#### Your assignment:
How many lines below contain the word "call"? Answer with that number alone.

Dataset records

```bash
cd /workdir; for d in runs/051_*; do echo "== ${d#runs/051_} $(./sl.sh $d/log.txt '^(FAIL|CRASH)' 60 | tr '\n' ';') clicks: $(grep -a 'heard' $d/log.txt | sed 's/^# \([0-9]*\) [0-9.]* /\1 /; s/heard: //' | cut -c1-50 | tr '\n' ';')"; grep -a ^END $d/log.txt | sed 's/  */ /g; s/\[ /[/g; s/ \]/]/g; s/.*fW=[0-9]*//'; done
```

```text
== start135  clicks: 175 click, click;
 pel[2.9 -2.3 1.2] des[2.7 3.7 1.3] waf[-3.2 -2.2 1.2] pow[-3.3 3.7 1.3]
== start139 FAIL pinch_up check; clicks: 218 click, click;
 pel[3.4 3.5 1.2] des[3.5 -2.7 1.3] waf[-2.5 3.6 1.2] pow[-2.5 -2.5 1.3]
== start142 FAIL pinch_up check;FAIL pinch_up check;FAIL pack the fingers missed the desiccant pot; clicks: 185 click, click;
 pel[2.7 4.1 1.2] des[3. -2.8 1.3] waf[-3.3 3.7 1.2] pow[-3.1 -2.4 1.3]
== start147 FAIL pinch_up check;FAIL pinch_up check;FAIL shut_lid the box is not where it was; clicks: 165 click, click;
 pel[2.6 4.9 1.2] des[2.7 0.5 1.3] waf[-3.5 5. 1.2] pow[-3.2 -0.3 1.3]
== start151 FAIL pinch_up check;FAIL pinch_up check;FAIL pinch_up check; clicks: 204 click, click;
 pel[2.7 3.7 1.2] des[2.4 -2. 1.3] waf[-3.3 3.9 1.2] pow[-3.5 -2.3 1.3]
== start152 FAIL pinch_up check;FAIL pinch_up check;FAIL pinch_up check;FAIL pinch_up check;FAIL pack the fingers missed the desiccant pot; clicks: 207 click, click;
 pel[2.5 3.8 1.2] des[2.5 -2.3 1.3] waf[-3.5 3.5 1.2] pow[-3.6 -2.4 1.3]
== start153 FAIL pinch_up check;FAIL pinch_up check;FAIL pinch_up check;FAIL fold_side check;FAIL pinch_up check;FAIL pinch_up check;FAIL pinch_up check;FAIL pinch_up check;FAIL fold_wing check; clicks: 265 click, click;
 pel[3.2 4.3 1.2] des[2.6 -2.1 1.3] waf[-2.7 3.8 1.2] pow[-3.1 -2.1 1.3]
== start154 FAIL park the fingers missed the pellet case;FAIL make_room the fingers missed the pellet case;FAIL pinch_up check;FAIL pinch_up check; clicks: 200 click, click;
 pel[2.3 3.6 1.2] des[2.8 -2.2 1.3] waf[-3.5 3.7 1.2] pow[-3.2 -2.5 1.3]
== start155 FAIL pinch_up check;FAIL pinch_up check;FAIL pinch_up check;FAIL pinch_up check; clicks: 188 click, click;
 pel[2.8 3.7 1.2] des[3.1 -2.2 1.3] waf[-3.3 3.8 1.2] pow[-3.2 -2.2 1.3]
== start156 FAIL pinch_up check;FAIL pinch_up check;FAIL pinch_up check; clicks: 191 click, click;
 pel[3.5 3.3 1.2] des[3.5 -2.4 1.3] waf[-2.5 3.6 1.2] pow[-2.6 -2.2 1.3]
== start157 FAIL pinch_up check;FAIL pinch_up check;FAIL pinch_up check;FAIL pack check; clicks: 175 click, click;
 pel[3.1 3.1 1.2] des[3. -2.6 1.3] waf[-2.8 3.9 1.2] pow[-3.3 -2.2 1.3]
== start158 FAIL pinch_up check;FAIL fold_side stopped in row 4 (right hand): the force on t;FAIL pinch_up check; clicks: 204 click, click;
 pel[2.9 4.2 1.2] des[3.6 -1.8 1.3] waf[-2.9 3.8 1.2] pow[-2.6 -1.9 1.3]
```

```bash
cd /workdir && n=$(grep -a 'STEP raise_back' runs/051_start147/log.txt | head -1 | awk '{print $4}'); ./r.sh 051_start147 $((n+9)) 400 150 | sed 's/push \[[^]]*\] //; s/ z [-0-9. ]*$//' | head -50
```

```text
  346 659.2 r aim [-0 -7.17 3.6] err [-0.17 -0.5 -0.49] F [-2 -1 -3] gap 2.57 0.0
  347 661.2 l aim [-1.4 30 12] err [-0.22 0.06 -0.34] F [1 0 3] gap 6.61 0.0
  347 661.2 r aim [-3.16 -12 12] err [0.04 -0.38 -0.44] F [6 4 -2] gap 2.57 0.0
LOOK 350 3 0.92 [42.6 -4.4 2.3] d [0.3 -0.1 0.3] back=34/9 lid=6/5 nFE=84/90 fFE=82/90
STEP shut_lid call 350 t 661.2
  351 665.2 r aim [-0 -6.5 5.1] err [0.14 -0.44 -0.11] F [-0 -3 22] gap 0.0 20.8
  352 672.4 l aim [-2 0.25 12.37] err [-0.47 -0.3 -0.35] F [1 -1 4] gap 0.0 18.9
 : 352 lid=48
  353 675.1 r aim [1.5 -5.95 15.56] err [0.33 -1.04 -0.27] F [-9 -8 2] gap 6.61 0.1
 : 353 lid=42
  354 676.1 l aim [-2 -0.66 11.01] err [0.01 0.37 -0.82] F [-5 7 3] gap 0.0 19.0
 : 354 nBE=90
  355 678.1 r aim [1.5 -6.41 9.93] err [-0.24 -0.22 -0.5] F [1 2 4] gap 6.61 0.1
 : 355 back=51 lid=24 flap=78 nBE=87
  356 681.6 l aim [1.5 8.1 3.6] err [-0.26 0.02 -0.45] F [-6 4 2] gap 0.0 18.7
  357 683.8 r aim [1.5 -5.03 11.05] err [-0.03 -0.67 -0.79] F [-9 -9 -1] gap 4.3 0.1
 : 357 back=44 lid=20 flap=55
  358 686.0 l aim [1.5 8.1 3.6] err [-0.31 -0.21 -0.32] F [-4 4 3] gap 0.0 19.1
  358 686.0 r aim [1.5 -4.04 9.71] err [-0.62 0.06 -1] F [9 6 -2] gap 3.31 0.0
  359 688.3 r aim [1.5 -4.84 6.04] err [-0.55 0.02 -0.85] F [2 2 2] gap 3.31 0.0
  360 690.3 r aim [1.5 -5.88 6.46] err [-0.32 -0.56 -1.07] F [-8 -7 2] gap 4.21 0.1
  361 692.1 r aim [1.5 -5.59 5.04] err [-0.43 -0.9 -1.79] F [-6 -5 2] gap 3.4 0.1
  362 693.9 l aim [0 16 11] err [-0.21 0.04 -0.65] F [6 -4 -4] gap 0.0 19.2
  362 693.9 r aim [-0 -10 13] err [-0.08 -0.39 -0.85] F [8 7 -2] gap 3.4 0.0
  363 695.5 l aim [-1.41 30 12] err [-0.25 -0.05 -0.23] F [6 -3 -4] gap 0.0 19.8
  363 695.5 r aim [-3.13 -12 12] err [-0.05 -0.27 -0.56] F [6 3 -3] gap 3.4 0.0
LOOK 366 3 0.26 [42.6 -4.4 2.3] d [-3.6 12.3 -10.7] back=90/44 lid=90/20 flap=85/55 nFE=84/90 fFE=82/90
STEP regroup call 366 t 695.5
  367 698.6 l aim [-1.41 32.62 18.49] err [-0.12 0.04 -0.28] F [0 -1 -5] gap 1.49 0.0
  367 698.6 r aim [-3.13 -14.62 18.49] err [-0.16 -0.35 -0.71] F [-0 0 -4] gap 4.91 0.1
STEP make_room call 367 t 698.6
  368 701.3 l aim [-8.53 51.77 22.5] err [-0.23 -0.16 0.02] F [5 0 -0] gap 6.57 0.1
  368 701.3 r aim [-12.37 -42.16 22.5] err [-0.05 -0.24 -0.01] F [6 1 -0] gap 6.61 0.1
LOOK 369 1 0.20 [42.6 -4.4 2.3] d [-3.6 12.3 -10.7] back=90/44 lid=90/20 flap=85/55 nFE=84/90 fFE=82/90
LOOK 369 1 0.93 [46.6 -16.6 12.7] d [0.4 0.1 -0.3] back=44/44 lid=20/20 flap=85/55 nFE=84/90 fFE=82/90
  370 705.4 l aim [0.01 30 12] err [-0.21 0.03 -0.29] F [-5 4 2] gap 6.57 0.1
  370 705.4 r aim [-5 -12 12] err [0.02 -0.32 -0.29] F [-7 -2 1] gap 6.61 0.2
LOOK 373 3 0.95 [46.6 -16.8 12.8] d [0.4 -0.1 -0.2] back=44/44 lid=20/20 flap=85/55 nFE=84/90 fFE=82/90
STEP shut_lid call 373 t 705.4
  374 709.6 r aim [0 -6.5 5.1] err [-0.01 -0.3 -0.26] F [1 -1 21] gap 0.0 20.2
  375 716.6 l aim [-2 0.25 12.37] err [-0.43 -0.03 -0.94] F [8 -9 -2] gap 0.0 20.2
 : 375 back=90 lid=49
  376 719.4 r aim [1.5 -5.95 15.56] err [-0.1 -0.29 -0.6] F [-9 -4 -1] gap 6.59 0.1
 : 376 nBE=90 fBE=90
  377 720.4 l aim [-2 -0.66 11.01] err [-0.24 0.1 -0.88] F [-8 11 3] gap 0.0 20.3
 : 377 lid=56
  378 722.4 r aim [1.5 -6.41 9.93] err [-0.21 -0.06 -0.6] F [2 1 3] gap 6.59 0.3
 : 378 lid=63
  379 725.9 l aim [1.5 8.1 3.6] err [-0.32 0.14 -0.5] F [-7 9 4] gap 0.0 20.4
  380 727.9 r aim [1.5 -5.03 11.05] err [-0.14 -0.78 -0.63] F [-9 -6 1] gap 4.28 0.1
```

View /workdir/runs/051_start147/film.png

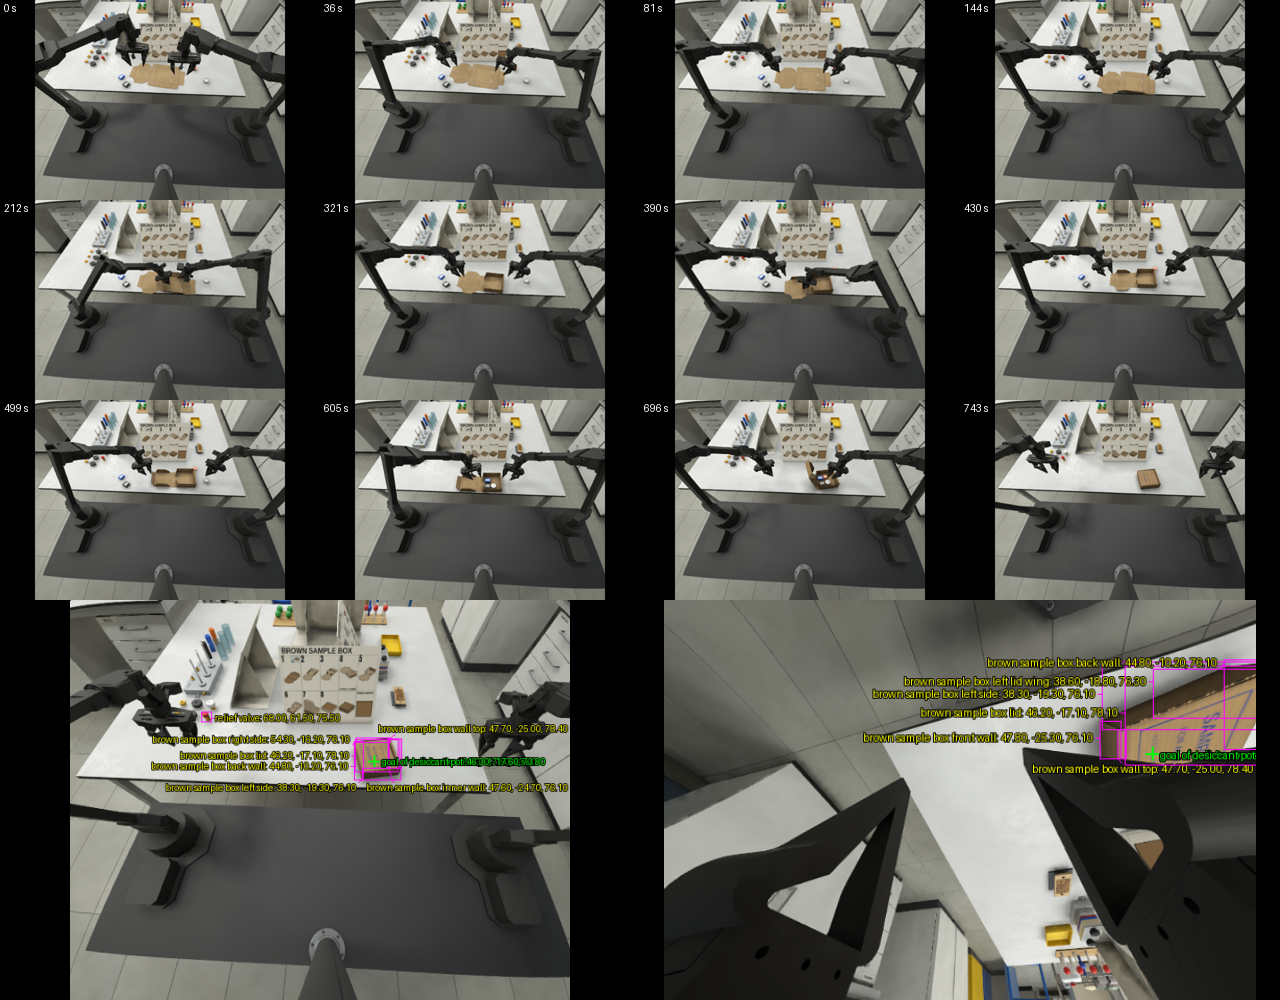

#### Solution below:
4